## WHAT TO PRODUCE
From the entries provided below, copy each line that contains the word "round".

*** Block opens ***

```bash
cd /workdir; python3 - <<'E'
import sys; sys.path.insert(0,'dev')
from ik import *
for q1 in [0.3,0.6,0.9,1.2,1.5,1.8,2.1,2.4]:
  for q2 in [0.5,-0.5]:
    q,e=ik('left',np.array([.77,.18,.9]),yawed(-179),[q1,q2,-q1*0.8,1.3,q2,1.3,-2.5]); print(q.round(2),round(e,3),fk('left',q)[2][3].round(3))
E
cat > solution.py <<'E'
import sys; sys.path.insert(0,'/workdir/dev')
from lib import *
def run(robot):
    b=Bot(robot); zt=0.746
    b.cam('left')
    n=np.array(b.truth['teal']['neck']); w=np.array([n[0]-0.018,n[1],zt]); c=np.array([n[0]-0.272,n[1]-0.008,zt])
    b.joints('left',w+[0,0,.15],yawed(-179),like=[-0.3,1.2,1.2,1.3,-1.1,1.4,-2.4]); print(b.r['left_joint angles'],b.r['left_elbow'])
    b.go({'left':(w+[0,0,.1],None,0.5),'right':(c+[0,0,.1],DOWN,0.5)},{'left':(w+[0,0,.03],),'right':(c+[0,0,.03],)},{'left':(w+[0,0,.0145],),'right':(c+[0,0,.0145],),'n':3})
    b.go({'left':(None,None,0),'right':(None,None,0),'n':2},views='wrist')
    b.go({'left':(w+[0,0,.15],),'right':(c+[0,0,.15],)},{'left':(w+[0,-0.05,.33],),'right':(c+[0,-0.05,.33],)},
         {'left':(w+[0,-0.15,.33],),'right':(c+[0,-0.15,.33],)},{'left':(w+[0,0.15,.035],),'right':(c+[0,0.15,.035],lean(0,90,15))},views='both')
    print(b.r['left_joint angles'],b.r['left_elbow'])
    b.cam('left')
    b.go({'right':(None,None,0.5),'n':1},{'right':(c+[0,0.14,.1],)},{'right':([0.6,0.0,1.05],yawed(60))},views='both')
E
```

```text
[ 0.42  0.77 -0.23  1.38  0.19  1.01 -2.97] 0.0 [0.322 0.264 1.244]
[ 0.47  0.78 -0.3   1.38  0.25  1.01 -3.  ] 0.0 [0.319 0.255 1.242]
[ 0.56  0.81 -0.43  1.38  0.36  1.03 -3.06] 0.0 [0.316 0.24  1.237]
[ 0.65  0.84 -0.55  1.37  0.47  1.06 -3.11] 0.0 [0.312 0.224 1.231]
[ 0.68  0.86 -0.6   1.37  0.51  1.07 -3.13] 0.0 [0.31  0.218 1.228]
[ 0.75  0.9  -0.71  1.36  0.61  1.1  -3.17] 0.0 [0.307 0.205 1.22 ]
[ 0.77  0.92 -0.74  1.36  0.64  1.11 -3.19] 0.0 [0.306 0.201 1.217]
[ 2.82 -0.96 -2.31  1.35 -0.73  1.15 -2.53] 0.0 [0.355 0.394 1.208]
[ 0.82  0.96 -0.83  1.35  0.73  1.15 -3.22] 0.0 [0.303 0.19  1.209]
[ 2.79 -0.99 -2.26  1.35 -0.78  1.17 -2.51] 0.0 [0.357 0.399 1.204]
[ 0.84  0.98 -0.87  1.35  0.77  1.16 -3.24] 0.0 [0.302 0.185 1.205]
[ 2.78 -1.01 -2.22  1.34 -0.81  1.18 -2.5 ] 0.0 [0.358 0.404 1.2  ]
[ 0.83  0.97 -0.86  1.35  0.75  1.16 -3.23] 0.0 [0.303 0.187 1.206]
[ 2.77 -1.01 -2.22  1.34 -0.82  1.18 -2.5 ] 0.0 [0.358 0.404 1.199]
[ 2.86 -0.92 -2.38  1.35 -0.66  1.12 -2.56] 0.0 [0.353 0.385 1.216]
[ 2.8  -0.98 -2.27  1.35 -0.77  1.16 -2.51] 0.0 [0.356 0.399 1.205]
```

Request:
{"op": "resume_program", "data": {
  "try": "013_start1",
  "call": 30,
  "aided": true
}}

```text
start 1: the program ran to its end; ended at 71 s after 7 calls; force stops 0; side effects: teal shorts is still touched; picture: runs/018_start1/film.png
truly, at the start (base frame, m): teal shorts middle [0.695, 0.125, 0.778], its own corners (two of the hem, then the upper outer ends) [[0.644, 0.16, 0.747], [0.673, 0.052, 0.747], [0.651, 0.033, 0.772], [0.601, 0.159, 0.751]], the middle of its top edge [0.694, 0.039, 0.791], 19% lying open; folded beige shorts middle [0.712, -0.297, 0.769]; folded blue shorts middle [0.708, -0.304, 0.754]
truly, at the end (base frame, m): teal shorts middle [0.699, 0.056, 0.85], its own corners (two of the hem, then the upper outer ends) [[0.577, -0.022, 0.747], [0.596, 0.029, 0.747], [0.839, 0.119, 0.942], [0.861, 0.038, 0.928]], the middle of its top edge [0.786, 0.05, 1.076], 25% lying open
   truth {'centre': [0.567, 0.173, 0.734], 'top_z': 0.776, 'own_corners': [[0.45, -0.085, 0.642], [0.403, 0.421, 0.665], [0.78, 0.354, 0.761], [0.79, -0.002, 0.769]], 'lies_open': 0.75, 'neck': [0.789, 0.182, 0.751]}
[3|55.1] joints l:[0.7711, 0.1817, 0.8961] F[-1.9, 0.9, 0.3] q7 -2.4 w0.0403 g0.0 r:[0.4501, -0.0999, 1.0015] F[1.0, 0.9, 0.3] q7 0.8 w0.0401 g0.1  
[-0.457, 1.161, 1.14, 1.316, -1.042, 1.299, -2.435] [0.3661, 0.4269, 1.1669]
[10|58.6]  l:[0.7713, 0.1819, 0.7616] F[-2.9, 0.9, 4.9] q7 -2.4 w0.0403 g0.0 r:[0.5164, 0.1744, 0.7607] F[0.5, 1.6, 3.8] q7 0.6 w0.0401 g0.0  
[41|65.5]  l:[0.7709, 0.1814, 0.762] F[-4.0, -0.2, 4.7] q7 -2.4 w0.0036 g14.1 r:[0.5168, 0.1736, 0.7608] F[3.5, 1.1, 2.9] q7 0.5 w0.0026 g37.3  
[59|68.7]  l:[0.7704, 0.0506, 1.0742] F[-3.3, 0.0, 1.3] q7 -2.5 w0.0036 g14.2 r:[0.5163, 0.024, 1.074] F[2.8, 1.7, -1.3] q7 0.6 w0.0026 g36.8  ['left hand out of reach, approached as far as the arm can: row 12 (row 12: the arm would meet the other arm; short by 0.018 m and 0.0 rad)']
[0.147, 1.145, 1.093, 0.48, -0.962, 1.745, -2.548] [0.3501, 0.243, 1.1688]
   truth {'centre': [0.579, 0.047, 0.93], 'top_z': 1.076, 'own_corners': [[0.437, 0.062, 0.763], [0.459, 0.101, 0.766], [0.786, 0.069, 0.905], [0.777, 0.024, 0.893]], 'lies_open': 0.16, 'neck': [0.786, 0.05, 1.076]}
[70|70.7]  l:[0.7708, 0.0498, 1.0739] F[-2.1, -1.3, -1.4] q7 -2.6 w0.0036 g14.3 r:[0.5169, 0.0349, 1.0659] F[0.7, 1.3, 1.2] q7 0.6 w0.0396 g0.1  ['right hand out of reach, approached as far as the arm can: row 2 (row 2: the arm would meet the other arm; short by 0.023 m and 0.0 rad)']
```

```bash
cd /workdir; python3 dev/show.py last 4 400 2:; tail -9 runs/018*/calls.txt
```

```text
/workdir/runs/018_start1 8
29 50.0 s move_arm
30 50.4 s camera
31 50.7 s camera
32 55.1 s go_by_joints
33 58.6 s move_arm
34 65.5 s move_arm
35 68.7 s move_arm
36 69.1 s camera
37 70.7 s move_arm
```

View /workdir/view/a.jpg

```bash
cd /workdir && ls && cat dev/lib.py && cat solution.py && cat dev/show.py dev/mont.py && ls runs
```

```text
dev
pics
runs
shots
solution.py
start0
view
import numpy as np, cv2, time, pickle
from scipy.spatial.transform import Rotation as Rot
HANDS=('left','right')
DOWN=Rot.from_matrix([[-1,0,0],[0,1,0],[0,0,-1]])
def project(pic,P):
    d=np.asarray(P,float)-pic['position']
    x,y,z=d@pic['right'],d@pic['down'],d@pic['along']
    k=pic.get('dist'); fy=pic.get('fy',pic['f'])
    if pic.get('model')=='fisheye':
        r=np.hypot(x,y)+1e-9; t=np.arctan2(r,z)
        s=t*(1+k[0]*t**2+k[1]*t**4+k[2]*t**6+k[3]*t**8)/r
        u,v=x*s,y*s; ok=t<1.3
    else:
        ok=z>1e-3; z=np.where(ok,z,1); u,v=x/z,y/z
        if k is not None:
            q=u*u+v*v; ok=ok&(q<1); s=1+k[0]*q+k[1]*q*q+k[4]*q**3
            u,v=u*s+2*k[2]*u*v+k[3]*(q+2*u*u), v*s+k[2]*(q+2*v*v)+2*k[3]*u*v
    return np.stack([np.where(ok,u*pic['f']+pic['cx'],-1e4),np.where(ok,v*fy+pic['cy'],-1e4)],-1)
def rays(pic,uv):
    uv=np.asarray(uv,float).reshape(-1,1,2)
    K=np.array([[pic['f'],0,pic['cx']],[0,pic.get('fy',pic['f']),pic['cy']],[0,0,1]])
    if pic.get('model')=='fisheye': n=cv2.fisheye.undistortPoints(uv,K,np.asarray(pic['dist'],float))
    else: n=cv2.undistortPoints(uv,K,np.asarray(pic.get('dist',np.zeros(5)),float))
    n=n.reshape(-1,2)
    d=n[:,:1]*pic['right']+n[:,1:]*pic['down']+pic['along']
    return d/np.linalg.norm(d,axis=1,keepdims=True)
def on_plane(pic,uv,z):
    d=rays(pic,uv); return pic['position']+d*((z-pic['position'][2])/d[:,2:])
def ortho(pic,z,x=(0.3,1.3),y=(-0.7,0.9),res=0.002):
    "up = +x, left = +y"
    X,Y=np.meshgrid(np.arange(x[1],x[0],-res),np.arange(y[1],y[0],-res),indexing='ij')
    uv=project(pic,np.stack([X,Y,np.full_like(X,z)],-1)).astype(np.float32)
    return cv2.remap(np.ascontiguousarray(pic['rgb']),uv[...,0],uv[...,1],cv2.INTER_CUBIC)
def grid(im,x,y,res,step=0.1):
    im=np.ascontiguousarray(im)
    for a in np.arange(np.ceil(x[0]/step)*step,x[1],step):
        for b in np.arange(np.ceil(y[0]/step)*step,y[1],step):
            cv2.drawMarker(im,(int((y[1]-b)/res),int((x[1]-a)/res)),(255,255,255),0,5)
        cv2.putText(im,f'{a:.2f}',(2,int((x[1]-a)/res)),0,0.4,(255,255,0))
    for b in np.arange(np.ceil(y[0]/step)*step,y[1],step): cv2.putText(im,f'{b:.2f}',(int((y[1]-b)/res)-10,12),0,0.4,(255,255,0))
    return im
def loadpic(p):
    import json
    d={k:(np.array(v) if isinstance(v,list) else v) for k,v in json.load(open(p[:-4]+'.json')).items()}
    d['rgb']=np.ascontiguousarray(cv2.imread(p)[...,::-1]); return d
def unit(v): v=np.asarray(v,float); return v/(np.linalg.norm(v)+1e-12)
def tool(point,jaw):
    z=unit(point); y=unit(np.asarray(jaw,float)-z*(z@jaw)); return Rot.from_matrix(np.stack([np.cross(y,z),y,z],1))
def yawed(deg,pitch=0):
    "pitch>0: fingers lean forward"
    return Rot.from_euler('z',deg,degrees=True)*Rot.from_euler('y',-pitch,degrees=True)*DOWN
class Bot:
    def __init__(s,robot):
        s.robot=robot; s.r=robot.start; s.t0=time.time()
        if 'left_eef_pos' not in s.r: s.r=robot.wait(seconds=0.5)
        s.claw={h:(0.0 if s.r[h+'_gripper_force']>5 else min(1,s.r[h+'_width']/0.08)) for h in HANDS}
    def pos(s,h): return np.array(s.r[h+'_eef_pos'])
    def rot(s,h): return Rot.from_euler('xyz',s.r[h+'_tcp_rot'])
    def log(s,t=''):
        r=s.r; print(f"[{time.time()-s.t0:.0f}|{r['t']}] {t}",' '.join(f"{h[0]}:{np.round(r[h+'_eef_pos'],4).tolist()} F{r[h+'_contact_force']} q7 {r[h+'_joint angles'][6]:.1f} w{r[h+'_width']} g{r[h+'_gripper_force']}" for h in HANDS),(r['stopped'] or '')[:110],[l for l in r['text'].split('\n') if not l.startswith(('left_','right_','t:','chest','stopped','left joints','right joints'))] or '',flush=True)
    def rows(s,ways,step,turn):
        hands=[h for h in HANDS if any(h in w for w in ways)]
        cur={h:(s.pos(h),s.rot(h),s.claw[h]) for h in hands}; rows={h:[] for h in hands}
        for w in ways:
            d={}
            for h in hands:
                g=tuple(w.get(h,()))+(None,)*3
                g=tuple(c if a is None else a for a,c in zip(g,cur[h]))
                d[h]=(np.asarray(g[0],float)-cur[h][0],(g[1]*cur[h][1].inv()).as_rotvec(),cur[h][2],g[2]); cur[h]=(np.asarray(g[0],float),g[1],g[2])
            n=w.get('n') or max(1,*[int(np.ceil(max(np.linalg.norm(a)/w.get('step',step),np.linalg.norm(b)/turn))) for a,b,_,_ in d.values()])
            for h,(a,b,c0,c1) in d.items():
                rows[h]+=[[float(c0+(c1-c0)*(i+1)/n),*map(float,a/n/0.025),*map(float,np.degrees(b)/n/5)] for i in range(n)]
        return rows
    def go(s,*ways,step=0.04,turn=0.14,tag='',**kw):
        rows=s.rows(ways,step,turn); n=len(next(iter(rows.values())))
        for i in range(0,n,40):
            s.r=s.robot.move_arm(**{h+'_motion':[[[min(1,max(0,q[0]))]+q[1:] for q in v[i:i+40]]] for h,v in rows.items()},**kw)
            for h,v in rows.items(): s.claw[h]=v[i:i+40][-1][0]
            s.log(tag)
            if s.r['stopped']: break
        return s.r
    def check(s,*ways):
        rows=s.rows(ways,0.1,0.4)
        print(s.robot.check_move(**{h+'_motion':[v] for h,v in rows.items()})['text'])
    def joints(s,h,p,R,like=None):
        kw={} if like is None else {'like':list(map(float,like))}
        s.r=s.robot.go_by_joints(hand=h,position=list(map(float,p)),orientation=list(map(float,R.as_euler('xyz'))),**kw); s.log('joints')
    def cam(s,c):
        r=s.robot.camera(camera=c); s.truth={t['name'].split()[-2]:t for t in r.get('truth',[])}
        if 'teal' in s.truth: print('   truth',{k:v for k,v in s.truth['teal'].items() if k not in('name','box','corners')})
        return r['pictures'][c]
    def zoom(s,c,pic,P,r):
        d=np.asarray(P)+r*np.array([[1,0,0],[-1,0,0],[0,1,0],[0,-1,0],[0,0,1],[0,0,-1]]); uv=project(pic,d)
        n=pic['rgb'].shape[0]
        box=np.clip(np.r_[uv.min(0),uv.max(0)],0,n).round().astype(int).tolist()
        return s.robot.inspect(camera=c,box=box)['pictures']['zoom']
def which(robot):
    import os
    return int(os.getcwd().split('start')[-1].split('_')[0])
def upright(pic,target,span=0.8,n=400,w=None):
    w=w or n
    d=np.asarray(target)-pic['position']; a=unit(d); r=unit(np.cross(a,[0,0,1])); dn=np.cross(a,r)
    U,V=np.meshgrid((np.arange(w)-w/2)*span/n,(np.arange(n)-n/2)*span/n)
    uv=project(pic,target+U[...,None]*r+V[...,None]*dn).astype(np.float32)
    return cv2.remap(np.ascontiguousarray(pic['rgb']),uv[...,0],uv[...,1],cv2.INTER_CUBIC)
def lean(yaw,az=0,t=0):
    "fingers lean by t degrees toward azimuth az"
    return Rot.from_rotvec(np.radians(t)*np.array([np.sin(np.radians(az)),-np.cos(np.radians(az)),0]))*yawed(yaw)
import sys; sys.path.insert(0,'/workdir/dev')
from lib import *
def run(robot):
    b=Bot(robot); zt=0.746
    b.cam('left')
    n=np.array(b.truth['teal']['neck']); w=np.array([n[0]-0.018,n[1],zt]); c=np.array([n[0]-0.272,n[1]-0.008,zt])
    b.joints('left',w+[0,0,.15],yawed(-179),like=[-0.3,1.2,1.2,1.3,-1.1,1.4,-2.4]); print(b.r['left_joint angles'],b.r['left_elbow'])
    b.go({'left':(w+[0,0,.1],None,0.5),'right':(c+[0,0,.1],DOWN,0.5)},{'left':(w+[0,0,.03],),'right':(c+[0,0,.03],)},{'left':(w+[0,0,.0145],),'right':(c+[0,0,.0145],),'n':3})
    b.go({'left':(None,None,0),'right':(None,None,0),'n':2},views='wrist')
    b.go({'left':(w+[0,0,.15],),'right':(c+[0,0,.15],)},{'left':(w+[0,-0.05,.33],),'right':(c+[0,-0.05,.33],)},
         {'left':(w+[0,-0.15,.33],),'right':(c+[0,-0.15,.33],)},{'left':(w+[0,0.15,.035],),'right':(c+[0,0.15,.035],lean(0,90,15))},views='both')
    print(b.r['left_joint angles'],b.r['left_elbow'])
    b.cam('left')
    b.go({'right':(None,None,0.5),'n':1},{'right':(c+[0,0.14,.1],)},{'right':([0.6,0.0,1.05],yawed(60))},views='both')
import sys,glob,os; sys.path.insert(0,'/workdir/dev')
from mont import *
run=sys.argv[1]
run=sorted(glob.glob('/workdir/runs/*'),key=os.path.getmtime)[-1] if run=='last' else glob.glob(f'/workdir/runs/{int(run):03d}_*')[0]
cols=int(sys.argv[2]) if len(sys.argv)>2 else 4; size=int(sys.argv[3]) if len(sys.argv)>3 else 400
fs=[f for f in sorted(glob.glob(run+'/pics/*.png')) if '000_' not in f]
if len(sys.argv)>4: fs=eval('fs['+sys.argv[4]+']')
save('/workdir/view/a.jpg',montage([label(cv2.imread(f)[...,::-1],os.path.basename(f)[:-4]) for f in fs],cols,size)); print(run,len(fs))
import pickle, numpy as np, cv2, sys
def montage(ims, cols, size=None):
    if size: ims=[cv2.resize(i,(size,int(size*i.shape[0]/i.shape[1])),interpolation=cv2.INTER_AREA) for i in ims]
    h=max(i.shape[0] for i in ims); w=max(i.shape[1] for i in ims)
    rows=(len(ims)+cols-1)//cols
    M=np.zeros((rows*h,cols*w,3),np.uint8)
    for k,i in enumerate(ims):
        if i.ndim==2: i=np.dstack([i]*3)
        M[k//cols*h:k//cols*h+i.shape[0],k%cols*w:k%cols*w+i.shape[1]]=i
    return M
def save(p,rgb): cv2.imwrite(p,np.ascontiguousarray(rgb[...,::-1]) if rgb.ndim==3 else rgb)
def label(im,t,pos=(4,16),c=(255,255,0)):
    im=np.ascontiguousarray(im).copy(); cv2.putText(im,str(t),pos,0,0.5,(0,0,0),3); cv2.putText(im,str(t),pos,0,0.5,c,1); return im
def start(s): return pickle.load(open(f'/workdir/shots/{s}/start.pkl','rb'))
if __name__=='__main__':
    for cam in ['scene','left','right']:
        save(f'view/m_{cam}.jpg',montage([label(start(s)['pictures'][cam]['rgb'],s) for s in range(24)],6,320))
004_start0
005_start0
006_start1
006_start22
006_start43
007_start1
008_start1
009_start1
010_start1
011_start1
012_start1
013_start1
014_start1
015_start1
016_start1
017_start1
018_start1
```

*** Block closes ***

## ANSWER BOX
    q,e=ik('left',np.array([.77,.18,.9]),yawed(-179),[q1,q2,-q1*0.8,1.3,q2,1.3,-2.5]); print(q.round(2),round(e,3),fk('left',q)[2][3].round(3))
        r=s.r; print(f"[{time.time()-s.t0:.0f}|{r['t']}] {t}",' '.join(f"{h[0]}:{np.round(r[h+'_eef_pos'],4).tolist()} F{r[h+'_contact_force']} q7 {r[h+'_joint angles'][6]:.1f} w{r[h+'_width']} g{r[h+'_gripper_force']}" for h in HANDS),(r['stopped'] or '')[:110],[l for l in r['text'].split('\n') if not l.startswith(('left_','right_','t:','chest','stopped','left joints','right joints'))] or '',flush=True)
        box=np.clip(np.r_[uv.min(0),uv.max(0)],0,n).round().astype(int).tolist()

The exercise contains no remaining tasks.